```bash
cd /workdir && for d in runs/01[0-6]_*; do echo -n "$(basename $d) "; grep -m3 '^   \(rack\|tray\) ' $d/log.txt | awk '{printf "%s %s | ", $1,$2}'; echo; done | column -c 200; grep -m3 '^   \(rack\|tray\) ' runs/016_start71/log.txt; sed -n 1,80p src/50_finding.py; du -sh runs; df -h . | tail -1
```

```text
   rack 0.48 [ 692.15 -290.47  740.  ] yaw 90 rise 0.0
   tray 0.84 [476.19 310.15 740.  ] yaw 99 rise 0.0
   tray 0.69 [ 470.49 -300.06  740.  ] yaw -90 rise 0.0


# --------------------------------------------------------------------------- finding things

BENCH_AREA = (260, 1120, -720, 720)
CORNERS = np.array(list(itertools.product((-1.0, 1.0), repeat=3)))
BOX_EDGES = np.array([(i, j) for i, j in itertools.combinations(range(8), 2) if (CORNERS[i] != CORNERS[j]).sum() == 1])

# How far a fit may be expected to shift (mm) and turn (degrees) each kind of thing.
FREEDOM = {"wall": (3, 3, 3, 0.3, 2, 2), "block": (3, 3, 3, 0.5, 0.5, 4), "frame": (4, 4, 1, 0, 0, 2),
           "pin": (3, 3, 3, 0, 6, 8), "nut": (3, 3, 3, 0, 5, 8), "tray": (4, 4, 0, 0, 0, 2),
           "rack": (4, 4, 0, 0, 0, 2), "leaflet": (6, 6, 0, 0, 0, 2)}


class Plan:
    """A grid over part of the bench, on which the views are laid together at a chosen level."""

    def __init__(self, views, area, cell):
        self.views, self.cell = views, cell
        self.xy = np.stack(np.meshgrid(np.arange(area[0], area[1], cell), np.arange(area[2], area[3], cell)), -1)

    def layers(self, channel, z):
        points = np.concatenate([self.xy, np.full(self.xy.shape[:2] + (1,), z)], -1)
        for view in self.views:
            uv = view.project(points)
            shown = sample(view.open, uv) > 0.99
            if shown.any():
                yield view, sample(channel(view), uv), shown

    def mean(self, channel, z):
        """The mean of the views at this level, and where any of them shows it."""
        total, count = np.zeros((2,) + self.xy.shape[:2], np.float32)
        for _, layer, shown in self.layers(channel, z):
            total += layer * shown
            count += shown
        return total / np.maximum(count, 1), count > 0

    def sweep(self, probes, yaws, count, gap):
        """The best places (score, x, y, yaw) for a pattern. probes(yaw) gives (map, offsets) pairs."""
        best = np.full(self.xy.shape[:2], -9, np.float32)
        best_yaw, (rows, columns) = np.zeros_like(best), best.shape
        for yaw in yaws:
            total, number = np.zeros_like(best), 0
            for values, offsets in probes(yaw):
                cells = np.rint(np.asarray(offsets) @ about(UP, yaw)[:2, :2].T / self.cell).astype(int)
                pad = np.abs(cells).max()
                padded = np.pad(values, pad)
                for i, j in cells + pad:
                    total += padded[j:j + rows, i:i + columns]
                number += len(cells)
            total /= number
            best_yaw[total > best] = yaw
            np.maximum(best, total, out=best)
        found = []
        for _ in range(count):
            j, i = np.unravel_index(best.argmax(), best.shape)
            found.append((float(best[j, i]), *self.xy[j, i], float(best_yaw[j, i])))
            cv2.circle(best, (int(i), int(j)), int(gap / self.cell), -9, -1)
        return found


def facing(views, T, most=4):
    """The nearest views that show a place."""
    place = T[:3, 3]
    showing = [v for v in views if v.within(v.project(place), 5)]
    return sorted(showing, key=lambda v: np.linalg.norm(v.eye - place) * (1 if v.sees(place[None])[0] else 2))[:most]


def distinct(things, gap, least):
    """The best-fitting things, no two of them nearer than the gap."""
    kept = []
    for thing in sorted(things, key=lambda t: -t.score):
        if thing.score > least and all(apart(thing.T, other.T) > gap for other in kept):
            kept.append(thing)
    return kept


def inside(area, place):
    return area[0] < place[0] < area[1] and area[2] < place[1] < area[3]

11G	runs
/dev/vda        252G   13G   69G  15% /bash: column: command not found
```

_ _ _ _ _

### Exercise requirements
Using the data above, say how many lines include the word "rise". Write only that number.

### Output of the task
3